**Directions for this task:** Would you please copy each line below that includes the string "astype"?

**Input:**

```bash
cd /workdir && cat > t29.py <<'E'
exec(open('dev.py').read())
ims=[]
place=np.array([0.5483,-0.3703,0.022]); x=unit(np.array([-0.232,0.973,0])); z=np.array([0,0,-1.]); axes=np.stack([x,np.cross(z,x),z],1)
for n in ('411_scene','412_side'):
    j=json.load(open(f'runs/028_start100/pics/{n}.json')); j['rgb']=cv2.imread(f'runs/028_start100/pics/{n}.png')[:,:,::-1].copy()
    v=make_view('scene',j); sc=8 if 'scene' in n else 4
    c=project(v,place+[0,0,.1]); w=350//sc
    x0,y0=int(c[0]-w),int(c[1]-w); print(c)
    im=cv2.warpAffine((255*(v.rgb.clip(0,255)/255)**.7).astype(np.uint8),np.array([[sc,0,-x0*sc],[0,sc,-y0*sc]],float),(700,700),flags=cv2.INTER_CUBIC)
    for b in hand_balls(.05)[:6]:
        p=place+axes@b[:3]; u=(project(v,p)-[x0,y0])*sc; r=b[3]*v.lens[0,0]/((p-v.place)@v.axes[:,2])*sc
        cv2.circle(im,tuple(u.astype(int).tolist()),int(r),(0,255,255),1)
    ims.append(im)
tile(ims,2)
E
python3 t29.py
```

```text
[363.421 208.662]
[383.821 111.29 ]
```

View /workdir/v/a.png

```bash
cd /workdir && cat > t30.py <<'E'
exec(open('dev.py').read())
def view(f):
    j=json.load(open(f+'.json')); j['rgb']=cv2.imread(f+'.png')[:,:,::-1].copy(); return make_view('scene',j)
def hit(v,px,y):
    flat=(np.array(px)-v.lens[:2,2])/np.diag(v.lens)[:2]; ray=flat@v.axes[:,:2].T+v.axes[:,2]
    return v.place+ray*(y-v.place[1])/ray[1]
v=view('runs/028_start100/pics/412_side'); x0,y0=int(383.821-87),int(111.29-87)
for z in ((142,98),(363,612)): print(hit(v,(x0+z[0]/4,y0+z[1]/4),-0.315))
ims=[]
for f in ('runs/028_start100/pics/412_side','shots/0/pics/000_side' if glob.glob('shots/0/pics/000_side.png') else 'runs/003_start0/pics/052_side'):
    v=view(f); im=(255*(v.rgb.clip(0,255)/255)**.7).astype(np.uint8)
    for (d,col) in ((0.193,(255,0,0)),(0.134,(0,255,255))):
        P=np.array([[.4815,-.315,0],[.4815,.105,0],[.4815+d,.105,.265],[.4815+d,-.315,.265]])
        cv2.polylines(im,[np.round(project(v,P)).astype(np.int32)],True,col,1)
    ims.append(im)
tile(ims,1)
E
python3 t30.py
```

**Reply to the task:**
    im=cv2.warpAffine((255*(v.rgb.clip(0,255)/255)**.7).astype(np.uint8),np.array([[sc,0,-x0*sc],[0,sc,-y0*sc]],float),(700,700),flags=cv2.INTER_CUBIC)
        cv2.circle(im,tuple(u.astype(int).tolist()),int(r),(0,255,255),1)
    v=view(f); im=(255*(v.rgb.clip(0,255)/255)**.7).astype(np.uint8)
        cv2.polylines(im,[np.round(project(v,P)).astype(np.int32)],True,col,1)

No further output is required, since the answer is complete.